A veces un padre le pide a la escuela que evalúe a su hijo para educación especial, y la escuela dice que no. Es un momento desalentador — pero una negativa no es la última palabra, y no lo deja con las manos vacías.
Un "no" viene con condiciones
La ley trata un "no" como una decisión formal — la escuela tiene que explicarse, y usted tiene varias vías claras hacia adelante. Cuando rechaza evaluar a su hijo, está obligada a darle un aviso previo por escrito: una explicación escrita que debe exponer qué decidió la escuela, las razones específicas detrás de la negativa, y la información en la que se basó. Un "no creemos que lo necesite" verbal no basta; le corresponden las razones en papel.

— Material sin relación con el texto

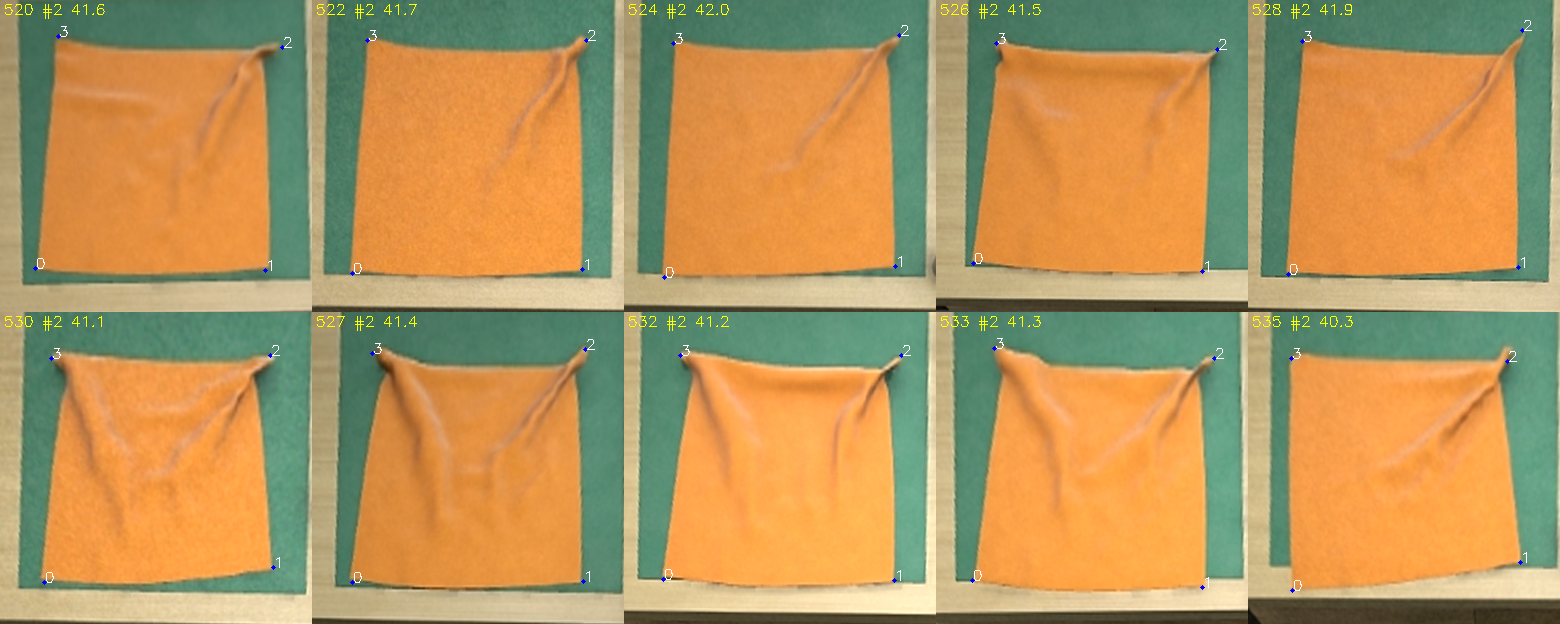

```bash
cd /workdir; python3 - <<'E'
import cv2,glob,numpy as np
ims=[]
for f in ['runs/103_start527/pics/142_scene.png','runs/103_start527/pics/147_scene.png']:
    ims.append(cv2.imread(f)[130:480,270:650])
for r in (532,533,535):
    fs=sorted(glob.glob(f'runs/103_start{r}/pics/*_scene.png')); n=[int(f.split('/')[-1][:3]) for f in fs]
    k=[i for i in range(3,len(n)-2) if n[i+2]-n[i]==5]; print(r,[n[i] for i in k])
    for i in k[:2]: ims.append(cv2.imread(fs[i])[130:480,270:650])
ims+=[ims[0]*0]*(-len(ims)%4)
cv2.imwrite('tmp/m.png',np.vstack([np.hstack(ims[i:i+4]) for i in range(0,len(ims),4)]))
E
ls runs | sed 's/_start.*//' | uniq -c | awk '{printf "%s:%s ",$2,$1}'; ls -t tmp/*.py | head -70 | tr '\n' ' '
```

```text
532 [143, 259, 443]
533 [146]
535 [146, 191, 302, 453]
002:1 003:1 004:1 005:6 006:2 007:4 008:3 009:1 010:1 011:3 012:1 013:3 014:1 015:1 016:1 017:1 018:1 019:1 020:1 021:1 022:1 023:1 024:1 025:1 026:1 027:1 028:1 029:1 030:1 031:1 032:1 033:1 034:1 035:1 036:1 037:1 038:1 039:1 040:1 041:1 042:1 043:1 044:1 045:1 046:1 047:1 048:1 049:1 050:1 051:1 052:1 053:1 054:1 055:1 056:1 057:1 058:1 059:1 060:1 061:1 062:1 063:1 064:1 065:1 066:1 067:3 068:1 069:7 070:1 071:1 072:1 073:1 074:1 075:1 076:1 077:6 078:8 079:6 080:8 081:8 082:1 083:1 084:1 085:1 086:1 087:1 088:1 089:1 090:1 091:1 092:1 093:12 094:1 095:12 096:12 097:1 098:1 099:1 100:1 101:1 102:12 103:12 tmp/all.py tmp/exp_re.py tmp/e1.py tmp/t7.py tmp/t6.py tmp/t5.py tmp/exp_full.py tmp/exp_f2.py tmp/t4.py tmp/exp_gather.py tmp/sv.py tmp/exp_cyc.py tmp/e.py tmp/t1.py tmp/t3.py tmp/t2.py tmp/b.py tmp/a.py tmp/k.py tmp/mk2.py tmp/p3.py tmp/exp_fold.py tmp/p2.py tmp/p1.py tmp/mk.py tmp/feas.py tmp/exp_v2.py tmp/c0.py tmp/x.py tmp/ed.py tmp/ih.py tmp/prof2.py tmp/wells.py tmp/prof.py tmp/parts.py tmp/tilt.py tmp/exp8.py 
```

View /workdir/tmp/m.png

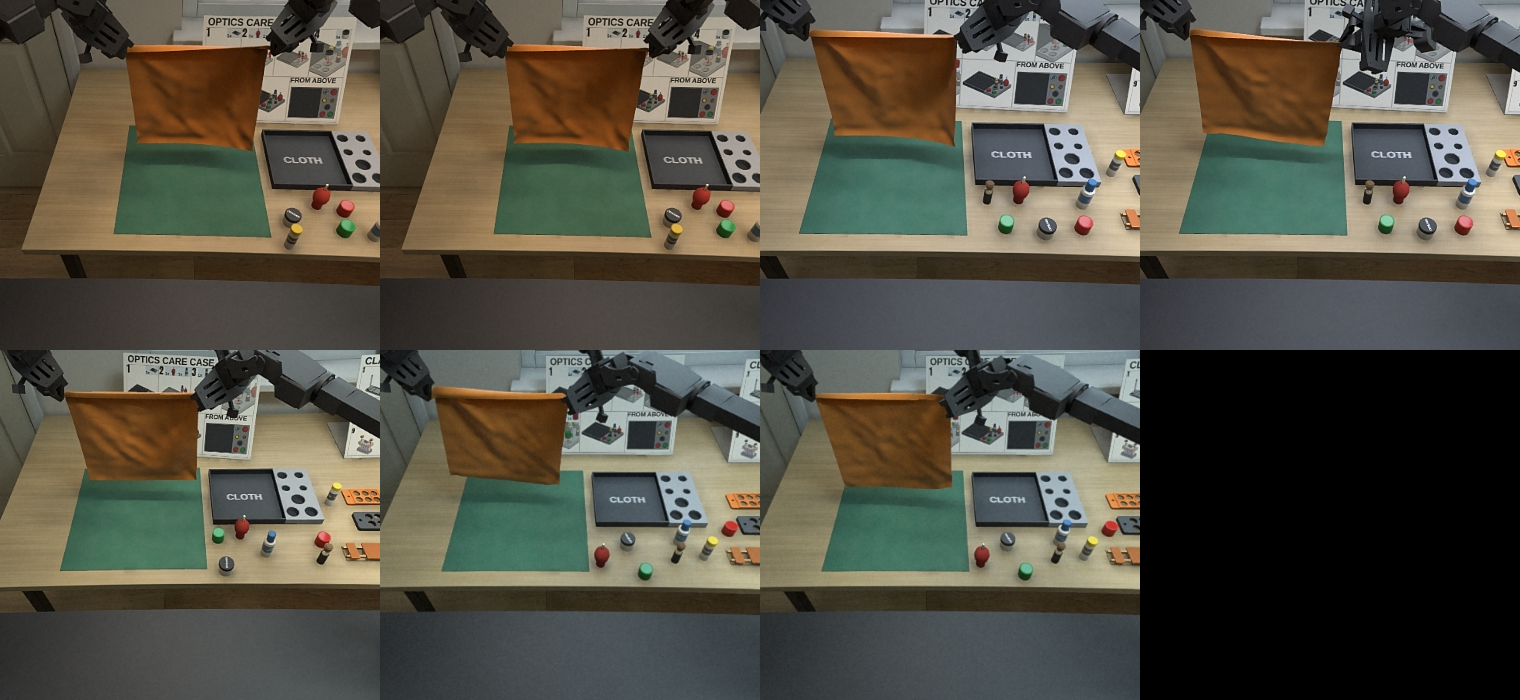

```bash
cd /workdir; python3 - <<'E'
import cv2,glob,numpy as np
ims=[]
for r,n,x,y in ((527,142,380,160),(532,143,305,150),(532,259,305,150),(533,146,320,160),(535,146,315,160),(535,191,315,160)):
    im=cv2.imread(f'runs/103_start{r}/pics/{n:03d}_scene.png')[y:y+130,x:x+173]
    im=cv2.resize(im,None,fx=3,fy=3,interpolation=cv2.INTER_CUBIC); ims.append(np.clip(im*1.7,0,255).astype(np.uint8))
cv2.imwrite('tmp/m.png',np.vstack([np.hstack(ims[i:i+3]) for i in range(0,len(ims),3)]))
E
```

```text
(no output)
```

Responda la negativa con evidencia
Una vez que tenga esas razones por escrito, léalas con atención, porque le dicen exactamente dónde insistir. A menudo una negativa se apoya en la idea de que no hay suficiente evidencia de un problema — lo que significa que más evidencia es su mejor siguiente jugada. Una negativa respondida con datos concretos es mucho más difícil de repetir.
- Muestras de trabajo escolar con dificultades.
- Una nota de su pediatra.
- Un registro de tareas no entregadas o incidentes de comportamiento.
Un punto que causa confusión
Quizá haya oído del derecho a una evaluación independiente pagada por la escuela. Ese derecho aplica cuando la escuela ya evaluó a su hijo y usted no está de acuerdo con sus resultados — no cuando la escuela se ha negado a evaluar del todo. Así que si aún no ha habido una evaluación, una independiente con fondos públicos no es la herramienta para esta situación.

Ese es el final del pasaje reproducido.